Il secoua la tête, gêné. Je pouvais voir qu'il jouait avec ses doigts. Le corps trompe souvent la parole, malheureusement il semblait l'avoir oublié. Je regardais ma montre, avant de me lever. Je réajustai mon col, avant de le toiser durement.

- T'as quel âge ? Parce que j'ai l'impression d'avoir un vrai petit fils à papa devant moi. Les gens comme toi tombent comme des pions, car ils refusent de travailler pour être des personnes honorables. dis-je en le prenant de haut

Je le reluquai méchamment, avant de tourner les talons hors de la cafétaria. Je me sentais un peu vide. Un peu fatiguée, qu'on ne s'intéresse qu'à moi pour mes notes. Moi j'aimerais rester éveillée des nuits entières à parler de tout et de rien sous la lune, j'aimerais qu'on me pose des questions avec du sens, des questions auxquelles je ne pourrais répondre que dans mille ans. Oui, parfois j'aimerais qu'on me rappelle à quoi je ressemble vraiment. M'entendre dans mes réflexions.

Énervée, voilà comment j'étais. Ainsi je marchai rapidement dans les couloirs en direction de la bibliothèque. Une salle de repos remplit de livres évidemment tous basés sur l'humain. Nous n'échappons aussi facilement à la réalité, messieurs dames. Tout ce que nous sommes capable de faire pour tout oublier, c'est rêver. Mais encore faut-il trouver sommeil.

Au hasard, je pris un livre d'une des étagères avant de m'asseoir brusquement dans un des fauteuils présent dans la salle. Dans la violence de mes gestes, je pouvais encore sentir mon sang bouilloner à l'intérieur de moi. Je fermai les yeux, calmes-toi, Soo, tu vaux bien plus qu'un imbécile.

- Je ne sais pas ce qui vous rends si agressive, mais évitez de déchirer les pages.

J'ouvris brusquement les yeux.
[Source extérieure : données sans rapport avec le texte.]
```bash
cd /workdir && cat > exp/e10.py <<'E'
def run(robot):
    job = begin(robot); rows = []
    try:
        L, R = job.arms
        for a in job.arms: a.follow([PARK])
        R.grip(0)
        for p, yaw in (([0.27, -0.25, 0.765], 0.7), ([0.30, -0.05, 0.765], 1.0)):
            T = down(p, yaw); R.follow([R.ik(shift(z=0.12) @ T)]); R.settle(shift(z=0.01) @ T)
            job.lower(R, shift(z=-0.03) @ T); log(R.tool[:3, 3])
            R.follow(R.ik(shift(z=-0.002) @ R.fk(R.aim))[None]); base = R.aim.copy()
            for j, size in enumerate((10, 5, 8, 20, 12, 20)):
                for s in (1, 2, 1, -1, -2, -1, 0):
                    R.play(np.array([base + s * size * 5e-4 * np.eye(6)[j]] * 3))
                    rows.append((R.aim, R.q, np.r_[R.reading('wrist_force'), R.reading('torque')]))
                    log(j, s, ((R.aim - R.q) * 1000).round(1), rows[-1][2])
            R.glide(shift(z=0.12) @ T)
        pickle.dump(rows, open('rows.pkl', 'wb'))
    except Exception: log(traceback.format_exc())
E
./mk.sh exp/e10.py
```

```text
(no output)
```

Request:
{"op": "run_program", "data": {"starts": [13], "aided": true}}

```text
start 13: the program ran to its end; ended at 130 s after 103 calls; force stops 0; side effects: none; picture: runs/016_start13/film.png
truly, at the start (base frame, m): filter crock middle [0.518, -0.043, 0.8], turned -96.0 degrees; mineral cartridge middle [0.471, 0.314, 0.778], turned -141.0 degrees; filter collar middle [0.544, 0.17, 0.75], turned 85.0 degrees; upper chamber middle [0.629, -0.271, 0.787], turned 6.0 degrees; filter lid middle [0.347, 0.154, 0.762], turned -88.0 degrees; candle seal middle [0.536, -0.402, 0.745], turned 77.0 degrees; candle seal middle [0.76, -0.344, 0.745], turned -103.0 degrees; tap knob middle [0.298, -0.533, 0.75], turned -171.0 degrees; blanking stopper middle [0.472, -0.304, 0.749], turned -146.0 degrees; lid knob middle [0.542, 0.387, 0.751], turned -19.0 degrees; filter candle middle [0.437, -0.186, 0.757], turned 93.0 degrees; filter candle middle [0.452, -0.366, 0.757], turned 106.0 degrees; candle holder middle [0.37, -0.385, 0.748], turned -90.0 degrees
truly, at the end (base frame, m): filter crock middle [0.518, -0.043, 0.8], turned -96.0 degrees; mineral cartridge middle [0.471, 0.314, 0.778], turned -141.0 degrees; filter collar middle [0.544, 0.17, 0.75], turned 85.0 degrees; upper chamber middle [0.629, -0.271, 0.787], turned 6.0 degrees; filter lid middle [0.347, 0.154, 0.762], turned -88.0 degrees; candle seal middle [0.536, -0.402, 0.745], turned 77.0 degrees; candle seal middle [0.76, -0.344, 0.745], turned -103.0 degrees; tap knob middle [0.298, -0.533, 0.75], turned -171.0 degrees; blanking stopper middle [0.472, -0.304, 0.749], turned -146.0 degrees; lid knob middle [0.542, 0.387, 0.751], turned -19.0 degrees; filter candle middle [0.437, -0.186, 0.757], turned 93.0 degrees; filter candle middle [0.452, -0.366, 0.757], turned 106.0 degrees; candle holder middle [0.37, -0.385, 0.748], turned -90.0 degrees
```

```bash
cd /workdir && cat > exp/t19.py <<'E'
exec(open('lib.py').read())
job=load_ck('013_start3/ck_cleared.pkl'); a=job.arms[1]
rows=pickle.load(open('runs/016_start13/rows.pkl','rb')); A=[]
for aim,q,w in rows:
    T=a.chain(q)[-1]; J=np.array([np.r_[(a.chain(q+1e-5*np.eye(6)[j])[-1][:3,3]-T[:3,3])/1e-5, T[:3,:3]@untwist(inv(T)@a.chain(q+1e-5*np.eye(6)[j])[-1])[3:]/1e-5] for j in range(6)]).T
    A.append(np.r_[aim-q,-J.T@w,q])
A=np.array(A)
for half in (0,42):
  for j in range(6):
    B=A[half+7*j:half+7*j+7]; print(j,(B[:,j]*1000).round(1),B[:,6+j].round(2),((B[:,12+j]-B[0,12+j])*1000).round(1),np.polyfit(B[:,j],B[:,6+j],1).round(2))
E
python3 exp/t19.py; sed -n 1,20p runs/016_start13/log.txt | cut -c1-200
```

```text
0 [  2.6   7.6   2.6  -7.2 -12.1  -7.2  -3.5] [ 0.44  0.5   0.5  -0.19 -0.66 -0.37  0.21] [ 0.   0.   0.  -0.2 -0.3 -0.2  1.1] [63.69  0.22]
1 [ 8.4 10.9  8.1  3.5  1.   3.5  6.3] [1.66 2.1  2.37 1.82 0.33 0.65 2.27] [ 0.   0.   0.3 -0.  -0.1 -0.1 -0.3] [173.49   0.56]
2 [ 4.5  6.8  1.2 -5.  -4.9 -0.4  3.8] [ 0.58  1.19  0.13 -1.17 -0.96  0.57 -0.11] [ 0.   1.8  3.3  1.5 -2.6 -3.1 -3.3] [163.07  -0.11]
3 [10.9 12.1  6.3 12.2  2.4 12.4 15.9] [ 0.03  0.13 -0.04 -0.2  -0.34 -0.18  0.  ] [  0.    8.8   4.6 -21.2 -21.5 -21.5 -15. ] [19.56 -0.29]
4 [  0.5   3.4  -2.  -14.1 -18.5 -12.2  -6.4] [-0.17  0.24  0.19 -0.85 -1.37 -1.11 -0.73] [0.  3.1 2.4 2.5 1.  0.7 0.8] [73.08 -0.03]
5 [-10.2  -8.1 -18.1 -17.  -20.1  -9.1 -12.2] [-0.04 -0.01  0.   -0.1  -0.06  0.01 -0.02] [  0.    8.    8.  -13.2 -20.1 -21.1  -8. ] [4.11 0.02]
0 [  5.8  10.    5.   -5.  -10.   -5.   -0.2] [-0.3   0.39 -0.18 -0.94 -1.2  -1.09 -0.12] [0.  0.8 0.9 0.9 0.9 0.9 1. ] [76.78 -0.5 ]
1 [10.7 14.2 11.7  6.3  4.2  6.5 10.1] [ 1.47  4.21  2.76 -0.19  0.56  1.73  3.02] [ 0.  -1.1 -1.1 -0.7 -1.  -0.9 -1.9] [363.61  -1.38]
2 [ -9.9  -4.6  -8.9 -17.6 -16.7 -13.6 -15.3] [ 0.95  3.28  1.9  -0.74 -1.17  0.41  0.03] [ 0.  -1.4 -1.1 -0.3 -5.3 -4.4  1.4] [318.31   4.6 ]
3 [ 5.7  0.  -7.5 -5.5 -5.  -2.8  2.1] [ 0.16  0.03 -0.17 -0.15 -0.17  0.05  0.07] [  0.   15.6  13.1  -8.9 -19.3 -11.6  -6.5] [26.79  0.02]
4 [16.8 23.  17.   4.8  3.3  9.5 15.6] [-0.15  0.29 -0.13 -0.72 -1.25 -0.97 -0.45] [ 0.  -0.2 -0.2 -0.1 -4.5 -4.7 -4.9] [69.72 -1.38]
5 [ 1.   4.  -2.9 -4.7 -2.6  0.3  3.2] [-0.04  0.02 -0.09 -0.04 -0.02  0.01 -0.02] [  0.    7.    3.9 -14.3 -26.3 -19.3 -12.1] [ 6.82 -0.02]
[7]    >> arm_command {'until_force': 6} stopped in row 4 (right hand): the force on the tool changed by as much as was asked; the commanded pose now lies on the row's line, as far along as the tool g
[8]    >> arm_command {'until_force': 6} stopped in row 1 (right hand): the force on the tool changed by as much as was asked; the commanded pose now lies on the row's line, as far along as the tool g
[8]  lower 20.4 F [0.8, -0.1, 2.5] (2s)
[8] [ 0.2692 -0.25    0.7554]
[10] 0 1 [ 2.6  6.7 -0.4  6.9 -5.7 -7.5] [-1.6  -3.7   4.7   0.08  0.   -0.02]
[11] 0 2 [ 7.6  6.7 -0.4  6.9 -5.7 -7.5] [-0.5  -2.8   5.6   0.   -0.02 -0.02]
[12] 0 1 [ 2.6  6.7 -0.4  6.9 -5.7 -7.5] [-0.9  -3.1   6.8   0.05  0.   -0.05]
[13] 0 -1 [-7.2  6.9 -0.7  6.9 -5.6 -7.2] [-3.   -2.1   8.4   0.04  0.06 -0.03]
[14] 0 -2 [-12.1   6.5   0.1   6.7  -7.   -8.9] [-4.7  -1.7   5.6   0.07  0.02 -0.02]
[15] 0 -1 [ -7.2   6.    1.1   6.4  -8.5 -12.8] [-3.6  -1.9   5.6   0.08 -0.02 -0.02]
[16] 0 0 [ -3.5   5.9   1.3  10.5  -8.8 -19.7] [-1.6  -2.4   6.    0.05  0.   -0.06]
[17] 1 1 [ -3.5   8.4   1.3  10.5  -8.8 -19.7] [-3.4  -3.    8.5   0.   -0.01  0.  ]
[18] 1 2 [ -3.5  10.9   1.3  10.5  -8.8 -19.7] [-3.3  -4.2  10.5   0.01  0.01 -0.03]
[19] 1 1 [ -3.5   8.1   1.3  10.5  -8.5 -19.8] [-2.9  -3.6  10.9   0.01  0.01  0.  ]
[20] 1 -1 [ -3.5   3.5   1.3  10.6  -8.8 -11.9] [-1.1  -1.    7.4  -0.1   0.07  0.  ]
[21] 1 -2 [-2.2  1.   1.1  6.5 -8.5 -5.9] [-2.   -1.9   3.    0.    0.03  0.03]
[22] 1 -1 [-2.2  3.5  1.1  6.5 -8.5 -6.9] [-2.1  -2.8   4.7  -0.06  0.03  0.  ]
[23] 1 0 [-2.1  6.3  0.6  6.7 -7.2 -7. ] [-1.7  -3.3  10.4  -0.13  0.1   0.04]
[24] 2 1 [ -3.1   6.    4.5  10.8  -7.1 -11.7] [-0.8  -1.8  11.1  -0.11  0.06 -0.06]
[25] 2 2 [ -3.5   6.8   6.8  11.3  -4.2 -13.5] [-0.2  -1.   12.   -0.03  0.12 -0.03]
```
Je reconnaissais cette voix entre mille, pourtant je ne l'avais entendu que très peu de fois. Mes iris rencontrèrent les siennes, lorsque je relevai la tête. Docteur Park se tenait assit face à moi, les jambes croisées, un large livre entre ses mains. Je baissai les yeux. Un peu honteuse qu'il m'ai vu dans cet état là. Non, moi je voulais avoir cette image de la fille impénétrable, qu'on n'atteindrait pas, même en utilisant les mots les plus durs. Je ne lui répondis donc pas, tentant d'apaiser mon âme comme je le pouvais.

- Qu'est-ce-qu'il vous arrive ? questionna-t-il

Je refermai l'ouvrage entre mes mains.

- Ne faites pas comme si cela vous intéressait, c'est encore pire que ne rien dire.

Je l'entendis ricaner. Sa voix résonnait joliment dans mes oreilles, pourtant elle aurait pu m'énerver davantage.

- Effectivement, ça ne m'intéresse pas. rétorqua-t-il

Je soufflai. Je n'en attendais pas moins. Encore une fois, mon regard croisa le sien. Et encore une fois, je me fis la remarque qu'il était un très bel homme. Il parraîssait même irréel. Docteur Park avait des yeux finement tracés, des pupilles noires dans lesquelles n'importe qui pourrait s'y perdre. Il avait des lèvres pulpeuses, et bien que cela puisse être surprenant, elles lui allaient divinement bien. Son visage sortait d'un livre, d'un compte.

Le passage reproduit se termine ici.